Get to your seat late and you risk missing the single best part of Austin Powers in Goldmember. This cheerful third installment of the comic adventures of England’s swingingest secret agent begins with a hilarious, cameo-stocked—we’re talking big, big names—parody of the obligatory opening stunt sequences in James Bond films. It’s followed by a massive musical number in which Austin Powers (Myers), making like a pixieish Gene Kelly, prances across a studio back lot in a dead-on spoof of with-it ’60s groovefests. All that’s missing is Nancy Sinatra in white go-go boots.

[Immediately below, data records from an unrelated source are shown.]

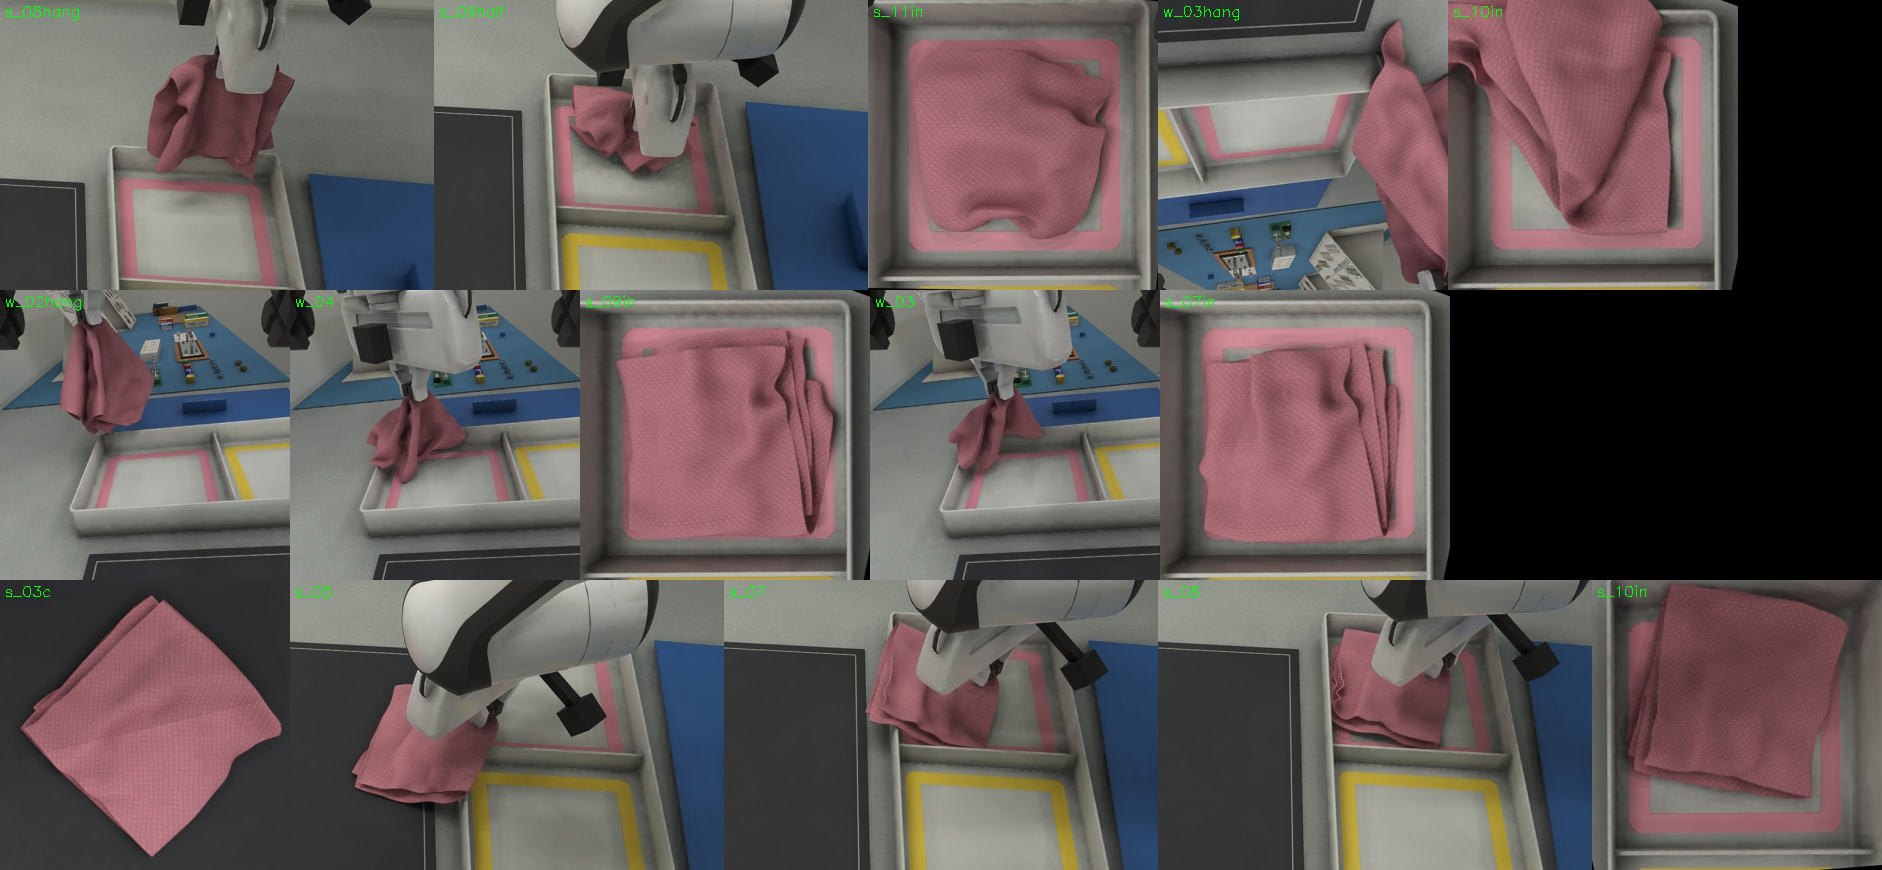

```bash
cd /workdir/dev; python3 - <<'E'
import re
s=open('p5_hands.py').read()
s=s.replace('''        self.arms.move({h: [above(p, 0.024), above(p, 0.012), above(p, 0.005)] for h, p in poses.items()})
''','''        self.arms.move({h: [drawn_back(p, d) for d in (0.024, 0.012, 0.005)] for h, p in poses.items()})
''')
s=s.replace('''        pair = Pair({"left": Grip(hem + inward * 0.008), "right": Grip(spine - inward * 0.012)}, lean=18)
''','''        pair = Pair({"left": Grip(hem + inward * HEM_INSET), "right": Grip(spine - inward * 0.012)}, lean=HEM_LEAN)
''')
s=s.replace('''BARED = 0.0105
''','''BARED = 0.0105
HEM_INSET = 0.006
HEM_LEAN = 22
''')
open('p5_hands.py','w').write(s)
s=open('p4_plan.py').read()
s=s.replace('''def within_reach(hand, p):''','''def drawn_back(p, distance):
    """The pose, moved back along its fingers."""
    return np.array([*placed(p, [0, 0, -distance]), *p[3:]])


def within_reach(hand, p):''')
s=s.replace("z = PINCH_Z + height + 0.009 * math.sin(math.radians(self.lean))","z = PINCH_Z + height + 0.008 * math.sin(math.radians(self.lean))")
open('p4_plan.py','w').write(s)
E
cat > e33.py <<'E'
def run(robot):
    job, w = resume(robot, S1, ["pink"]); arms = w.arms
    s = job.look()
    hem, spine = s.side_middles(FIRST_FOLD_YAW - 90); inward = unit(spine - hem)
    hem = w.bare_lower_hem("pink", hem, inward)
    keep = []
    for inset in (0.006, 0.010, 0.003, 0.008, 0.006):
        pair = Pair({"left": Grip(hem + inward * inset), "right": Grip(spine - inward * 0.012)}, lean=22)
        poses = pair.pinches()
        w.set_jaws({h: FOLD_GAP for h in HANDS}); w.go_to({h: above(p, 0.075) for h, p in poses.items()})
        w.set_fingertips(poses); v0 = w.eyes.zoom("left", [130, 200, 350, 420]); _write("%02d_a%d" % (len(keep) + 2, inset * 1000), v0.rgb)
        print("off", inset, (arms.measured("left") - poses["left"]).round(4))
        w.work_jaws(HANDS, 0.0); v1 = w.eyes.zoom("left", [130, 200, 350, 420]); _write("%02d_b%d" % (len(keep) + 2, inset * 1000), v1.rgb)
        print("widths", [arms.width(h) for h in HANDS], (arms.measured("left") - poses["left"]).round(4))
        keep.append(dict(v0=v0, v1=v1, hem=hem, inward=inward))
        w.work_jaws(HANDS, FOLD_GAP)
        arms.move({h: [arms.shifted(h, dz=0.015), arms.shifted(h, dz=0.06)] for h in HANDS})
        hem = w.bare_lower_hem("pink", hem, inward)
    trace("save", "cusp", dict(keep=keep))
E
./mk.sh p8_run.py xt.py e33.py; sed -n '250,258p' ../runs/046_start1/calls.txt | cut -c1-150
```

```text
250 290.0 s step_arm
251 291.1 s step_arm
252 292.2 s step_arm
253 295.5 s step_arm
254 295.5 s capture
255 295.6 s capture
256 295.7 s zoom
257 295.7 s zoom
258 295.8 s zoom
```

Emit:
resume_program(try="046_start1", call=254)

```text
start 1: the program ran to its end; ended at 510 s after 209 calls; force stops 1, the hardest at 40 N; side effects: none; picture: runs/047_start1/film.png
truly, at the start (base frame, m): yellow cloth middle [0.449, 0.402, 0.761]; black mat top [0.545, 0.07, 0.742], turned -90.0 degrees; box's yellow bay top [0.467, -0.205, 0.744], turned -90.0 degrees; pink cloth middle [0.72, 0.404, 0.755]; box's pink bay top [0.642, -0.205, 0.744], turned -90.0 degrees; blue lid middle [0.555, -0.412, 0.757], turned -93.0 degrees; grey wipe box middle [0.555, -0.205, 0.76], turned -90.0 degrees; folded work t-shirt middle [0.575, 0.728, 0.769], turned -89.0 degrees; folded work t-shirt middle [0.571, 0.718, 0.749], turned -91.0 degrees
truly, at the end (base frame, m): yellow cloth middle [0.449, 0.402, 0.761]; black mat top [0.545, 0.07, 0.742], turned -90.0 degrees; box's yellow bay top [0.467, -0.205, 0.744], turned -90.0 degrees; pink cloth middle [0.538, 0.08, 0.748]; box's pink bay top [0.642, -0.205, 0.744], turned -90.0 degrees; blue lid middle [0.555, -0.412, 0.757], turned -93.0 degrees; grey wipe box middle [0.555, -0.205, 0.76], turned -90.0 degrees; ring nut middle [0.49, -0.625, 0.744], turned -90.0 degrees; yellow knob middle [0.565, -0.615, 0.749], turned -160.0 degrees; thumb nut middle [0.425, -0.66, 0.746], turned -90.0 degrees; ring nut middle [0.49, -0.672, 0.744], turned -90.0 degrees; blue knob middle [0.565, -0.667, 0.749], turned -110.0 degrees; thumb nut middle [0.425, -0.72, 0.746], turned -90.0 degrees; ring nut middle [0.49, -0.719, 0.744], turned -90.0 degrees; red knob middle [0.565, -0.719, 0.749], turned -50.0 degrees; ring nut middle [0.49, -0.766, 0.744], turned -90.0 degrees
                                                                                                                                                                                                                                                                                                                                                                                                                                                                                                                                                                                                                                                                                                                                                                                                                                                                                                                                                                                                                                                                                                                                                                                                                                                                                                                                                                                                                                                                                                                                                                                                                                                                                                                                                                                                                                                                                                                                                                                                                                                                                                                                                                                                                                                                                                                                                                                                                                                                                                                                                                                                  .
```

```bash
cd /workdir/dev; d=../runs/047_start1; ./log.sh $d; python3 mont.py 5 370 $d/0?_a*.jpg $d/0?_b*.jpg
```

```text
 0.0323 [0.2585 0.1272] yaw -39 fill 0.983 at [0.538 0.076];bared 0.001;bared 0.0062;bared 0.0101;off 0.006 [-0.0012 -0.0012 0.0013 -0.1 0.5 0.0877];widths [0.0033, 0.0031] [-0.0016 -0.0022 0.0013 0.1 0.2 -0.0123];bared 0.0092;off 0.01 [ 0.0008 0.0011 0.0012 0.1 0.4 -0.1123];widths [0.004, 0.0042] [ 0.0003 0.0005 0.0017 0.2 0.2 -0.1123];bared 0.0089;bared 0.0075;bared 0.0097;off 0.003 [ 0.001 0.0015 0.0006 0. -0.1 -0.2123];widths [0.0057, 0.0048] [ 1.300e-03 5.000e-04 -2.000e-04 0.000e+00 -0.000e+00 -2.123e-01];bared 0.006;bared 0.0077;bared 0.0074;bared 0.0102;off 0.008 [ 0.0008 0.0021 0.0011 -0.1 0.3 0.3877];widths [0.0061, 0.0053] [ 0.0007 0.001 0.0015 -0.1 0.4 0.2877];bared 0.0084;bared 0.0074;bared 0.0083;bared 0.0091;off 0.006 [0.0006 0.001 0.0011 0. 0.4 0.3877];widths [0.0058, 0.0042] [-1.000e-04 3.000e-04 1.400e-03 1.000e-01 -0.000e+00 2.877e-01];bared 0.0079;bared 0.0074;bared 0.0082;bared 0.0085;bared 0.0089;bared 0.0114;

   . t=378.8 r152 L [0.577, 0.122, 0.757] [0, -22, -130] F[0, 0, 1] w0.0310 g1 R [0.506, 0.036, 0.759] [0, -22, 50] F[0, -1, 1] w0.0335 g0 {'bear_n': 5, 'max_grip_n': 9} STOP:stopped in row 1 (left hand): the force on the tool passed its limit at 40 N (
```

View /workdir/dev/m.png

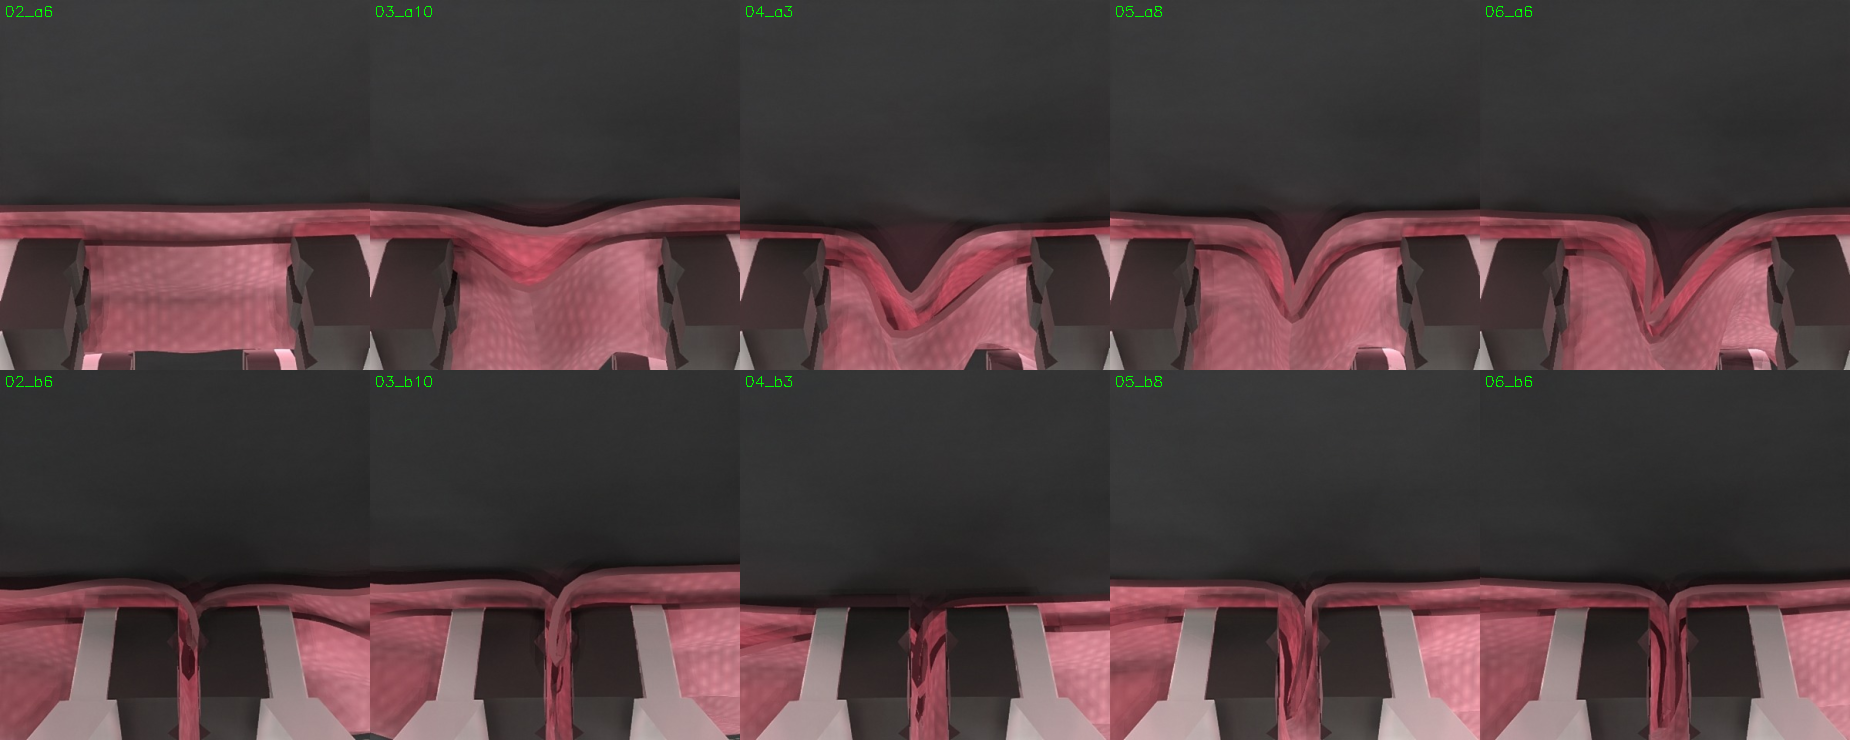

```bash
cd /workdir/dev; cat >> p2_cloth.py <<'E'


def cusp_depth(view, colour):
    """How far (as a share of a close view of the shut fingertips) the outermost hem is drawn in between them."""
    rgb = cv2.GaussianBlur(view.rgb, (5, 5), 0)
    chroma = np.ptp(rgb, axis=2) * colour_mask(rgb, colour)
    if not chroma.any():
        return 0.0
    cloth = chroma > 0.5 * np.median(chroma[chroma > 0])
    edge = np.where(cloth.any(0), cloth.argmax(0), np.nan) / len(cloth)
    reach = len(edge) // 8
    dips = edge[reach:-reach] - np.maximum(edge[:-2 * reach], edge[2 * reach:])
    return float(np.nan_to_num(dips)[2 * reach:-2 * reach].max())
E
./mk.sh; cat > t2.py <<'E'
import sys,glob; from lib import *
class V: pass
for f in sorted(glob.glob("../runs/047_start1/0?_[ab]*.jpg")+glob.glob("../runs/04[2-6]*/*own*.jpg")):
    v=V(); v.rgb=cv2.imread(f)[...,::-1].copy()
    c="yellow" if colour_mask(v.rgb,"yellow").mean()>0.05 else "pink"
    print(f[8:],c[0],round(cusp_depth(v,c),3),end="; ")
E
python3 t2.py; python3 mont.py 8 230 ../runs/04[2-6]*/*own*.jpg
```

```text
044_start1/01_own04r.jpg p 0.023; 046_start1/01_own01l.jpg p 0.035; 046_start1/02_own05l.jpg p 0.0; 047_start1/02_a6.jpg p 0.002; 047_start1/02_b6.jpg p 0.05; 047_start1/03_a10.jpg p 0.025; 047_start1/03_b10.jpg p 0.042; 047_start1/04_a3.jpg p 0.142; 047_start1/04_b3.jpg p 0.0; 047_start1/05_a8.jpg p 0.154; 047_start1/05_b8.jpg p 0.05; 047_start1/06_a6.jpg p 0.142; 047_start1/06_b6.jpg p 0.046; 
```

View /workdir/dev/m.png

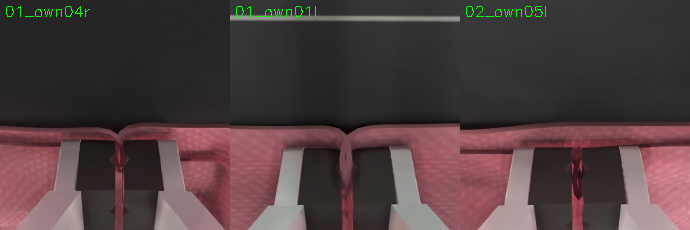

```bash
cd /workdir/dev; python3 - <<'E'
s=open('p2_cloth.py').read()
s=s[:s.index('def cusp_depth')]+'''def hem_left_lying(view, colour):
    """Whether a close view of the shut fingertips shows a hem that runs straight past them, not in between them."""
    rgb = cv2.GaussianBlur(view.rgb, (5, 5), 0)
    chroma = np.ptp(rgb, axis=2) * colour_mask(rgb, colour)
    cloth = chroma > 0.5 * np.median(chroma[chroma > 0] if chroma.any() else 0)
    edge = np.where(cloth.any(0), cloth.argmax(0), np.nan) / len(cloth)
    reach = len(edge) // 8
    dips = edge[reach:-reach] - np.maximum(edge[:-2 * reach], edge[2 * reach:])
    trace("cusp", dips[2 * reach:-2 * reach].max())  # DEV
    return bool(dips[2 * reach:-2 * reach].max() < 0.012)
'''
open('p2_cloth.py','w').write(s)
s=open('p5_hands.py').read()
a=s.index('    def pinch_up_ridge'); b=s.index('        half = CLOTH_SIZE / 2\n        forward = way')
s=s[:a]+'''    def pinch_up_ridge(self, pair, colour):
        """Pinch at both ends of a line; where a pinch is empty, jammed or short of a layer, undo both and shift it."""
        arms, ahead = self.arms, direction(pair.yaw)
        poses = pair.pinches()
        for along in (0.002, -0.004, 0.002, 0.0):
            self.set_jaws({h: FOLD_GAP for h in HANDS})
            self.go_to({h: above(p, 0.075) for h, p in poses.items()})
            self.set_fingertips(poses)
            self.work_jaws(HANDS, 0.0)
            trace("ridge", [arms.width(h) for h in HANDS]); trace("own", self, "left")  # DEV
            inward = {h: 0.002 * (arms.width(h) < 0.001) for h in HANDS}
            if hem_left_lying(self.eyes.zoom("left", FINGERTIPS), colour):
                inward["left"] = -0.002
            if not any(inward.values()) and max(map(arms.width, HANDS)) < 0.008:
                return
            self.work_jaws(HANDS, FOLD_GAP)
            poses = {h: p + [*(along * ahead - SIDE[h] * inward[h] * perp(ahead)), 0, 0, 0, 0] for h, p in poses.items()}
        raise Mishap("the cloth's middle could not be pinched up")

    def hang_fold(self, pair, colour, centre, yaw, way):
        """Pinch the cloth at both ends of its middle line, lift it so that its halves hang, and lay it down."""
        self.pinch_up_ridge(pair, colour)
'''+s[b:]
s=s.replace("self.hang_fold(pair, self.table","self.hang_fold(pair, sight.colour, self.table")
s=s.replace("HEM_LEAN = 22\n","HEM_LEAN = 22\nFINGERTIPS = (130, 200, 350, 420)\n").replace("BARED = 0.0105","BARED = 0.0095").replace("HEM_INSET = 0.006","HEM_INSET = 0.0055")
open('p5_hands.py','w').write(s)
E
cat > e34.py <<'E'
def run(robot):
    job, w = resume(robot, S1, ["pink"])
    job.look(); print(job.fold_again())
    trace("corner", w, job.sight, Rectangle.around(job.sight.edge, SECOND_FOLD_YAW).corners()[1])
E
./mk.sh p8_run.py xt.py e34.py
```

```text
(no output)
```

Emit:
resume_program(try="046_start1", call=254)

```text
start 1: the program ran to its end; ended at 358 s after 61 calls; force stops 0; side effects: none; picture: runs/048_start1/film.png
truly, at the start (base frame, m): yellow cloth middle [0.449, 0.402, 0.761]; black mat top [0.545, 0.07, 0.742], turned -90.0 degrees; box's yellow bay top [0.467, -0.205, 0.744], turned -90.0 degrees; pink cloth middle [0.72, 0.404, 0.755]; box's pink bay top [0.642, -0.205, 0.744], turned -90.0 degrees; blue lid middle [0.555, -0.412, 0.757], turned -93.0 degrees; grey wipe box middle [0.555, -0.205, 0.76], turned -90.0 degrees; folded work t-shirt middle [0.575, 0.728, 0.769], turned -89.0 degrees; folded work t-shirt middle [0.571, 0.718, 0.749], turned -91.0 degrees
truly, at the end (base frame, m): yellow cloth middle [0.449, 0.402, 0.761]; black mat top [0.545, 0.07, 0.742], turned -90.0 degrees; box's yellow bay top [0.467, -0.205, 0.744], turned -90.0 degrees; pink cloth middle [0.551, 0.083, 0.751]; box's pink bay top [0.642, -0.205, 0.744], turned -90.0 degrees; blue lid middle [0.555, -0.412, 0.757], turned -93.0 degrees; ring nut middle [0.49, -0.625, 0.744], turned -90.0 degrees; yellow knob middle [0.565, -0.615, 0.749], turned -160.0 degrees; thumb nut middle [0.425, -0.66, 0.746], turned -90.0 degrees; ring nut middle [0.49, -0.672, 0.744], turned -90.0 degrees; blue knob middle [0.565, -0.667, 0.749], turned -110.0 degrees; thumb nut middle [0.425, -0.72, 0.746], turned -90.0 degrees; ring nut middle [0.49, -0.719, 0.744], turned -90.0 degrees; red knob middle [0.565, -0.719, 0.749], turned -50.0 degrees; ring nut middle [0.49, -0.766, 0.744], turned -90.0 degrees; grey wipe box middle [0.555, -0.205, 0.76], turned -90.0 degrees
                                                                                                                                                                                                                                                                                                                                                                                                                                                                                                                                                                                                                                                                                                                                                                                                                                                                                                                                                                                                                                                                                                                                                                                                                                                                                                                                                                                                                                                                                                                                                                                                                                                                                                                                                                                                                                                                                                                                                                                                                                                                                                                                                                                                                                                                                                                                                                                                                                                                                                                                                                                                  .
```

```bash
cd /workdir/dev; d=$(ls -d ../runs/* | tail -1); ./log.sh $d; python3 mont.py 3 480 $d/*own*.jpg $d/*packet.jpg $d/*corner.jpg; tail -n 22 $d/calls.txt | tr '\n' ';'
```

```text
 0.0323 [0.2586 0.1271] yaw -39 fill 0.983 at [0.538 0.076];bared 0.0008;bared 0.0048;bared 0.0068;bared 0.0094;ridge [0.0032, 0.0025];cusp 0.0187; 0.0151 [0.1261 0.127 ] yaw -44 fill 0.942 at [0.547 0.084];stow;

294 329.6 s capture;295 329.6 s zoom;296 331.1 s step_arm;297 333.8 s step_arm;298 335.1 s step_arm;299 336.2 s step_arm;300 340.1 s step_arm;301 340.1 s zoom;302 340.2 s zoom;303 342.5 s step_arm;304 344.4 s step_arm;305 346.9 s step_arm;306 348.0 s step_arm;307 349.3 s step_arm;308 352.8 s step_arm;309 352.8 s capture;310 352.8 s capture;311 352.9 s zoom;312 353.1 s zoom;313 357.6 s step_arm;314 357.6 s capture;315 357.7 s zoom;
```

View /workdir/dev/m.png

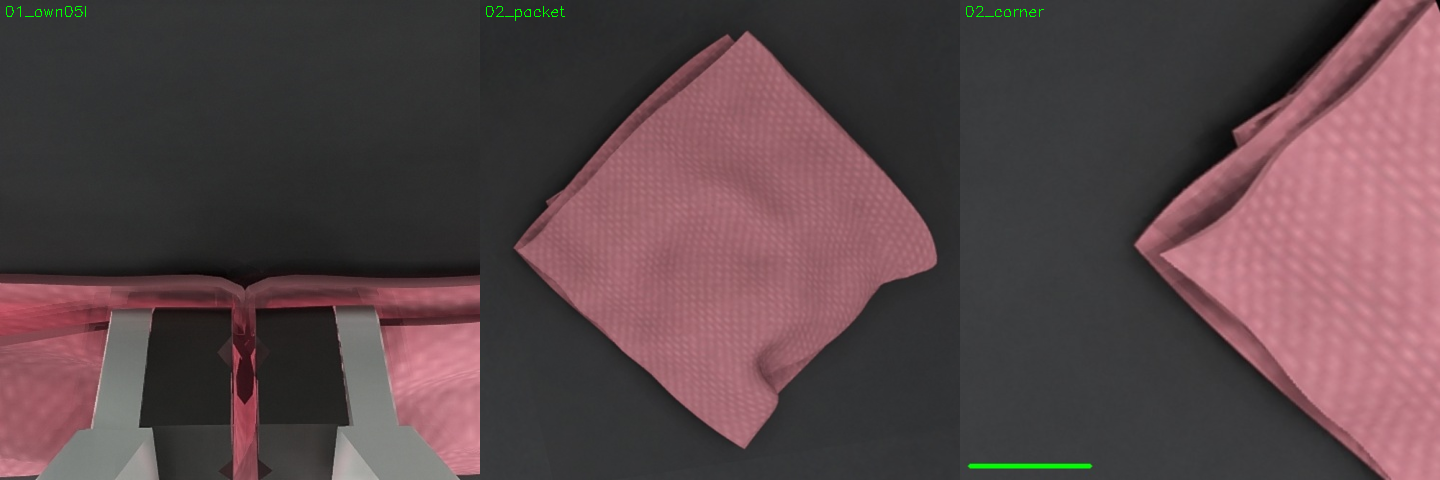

Goldmember never again quite scales those heady heights, though Powers is undeniably one of the screen’s great recent comic creations. Myers’s genius is that he uses the oversexed, choppers-challenged spy—along with three other characters whom he plays: the villainous Dr. Evil, the corpulent Scotsman Fat Bastard and a new, nasty Dutch disco king named Goldmember—to satirize cultural ephemera. Disco, gangsta rap, Cockney slang and blaxploitation films all get zapped as Powers zips across the decades, to 1975 and the present, while trying to rescue his kidnapped father. Dad is Nigel Powers, himself a celebrated spy and bon vivant, who’s played to toothy perfection by Caine.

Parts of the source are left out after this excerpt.